Although Amazonia and the Cerrado biomes have similar genetic diversity, the Amazon and Araguaia-Tocantins river basins had higher genetic diversity compared to the other river basins. Most populations in the Amazon and Araguaia-Tocantins basins are inside the historical climatic refugium and are in climatically suitable sites through geological time (Fig. 4). This stability through time may have allowed for species persistence and higher effective populations sizes, increasing genetic diversity. The Amazon and Araguaia-Tocantins river basins also had high historical connectivity, which may explain their higher genetic diversity. Other palm species show lower genetic diversity compared to M. flexuosa, such as Livistona carinensis (Shapcott et al. 2009), Carpoxylon macrospermum (Dowe et al. 1997), Ptychosperma macarthurii (Shapcott 1998). Those palm species have smaller populations compared to M. flexuosa, which may cause the lower genetic diversity (Shapcott et al. 2009). On the other hand, Euterpe edulis (Carvalho et al. 2017), a widely distributed Neotropical palm species show similar genetic diversity compared to M. flexuosa.
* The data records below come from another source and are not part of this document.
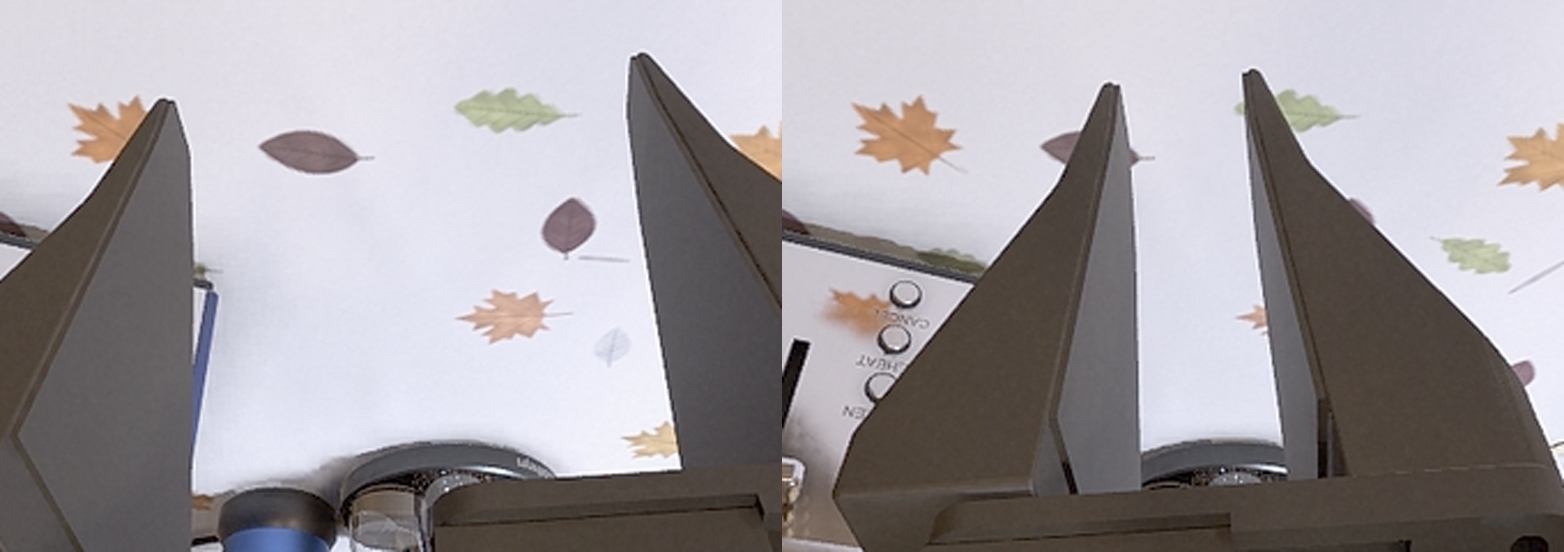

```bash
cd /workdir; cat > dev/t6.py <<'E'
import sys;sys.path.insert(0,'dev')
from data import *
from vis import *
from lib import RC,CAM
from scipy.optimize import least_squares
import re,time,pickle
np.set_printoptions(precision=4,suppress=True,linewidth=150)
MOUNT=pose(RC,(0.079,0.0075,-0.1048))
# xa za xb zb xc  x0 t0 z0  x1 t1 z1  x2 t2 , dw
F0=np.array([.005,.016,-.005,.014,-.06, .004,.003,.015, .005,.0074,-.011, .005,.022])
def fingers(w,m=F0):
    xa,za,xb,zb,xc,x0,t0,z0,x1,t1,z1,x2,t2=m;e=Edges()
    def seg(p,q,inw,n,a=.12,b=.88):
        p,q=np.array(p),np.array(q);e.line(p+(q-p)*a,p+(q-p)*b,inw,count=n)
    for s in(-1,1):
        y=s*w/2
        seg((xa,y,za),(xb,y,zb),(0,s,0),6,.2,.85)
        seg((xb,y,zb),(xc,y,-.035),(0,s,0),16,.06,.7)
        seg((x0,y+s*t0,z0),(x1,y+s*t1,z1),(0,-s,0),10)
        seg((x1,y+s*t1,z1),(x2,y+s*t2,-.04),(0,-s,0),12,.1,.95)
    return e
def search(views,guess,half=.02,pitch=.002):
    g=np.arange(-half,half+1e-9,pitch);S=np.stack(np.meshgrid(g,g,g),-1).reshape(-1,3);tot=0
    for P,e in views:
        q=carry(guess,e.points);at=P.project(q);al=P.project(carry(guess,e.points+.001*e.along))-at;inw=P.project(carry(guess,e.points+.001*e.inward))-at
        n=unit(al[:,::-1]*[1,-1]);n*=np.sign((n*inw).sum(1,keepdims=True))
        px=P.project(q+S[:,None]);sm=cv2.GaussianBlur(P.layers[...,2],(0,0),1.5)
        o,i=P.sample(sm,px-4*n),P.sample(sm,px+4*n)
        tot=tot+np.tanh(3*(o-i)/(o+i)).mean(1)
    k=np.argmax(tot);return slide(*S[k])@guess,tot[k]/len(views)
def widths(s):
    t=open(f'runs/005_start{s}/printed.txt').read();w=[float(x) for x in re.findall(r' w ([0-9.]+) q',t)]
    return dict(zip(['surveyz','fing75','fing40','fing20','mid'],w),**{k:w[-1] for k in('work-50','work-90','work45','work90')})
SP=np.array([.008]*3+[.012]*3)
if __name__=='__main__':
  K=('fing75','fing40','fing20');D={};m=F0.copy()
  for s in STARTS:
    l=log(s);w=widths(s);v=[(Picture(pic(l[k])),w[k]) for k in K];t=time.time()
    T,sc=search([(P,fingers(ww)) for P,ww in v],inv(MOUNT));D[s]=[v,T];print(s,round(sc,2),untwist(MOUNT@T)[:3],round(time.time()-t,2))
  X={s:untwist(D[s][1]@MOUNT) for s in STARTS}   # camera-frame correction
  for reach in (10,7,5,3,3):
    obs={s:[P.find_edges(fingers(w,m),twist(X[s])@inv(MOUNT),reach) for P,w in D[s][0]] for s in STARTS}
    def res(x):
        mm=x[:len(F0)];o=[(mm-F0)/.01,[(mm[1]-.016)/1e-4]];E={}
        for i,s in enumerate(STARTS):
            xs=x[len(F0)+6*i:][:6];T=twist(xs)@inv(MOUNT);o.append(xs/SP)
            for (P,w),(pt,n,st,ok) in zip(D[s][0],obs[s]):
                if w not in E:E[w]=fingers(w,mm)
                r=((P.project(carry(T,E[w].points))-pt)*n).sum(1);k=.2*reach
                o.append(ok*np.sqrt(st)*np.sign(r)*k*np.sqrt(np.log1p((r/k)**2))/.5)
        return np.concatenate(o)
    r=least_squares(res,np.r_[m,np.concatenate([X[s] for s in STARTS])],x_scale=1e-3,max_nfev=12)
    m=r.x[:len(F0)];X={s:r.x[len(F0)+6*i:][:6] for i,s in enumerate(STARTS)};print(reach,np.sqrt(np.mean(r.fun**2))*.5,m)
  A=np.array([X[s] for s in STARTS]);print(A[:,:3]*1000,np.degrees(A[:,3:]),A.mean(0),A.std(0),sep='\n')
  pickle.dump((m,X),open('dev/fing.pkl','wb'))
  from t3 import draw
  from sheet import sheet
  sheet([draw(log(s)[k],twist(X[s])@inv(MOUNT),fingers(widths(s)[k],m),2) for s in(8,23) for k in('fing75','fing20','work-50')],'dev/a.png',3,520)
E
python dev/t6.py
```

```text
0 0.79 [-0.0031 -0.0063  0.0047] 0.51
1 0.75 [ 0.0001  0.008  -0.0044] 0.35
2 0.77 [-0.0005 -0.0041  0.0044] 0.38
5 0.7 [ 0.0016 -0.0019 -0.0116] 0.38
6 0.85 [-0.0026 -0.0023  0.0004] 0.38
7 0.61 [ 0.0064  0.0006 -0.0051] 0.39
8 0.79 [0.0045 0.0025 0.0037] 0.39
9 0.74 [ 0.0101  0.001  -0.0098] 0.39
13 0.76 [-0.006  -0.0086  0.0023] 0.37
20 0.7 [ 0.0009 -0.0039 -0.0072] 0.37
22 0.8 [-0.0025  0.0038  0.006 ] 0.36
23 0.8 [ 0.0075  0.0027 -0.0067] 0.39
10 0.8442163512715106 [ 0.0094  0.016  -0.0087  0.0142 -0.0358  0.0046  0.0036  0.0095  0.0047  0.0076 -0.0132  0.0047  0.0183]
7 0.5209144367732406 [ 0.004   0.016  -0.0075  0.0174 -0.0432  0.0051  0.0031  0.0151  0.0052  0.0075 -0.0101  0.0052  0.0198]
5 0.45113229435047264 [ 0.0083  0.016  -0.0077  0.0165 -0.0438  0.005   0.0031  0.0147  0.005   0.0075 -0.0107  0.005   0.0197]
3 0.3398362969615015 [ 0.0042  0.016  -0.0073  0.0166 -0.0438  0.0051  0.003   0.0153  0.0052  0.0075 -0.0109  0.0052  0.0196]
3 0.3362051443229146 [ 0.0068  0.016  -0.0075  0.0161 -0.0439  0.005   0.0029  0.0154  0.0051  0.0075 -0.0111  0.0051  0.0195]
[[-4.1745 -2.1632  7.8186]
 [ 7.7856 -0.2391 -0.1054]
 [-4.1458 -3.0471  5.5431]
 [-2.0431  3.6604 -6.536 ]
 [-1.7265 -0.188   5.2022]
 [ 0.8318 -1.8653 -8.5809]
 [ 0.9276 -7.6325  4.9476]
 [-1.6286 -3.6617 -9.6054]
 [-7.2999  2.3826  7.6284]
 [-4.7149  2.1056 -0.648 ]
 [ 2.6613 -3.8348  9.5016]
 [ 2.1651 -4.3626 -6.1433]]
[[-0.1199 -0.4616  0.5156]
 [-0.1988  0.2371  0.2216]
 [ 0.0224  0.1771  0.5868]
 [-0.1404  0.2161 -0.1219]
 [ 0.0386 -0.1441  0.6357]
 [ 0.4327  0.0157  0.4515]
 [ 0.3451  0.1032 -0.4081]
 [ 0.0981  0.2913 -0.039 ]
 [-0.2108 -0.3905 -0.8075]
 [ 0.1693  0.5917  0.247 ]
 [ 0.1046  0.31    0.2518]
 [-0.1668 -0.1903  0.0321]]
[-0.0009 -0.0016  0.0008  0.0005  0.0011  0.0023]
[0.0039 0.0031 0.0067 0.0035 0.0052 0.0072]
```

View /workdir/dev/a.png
Domesticated palm species such as Elaeis guineensis (He = 0.644; Bakoumé et al. 2015) and Cocos nucifera (He ranging from 0.40 to 0.62; Loiola et al. 2016) have lower genetic diversity than M. flexuosa.

In conclusion, our findings show high differentiation among populations of M. flexuosa from Amazonian and the Cerrado biomes. Amazonian lineages are older than those from the Cerrado. The genetic admixture among populations of the southeastern Amazon and Araguaia-Tocantins river basins suggests a colonisation of the western Cerrado by lineages from Amazonia, which is also supported by asymmetrical migration from the Amazon basin into the Araguaia-Tocantins and a more ancient TMRCA. Using microsatellite markers we recovered the demographical history over the last c. 468.6 ka showing that the demographical dynamics of multiple refugia during the LGM, together with the soil and climatic environmental differences between biomes and river basins likely favoured the evolutionary success of M. flexuosa.

Data archiving

Additional data are provided as supporting information in the online version of this article.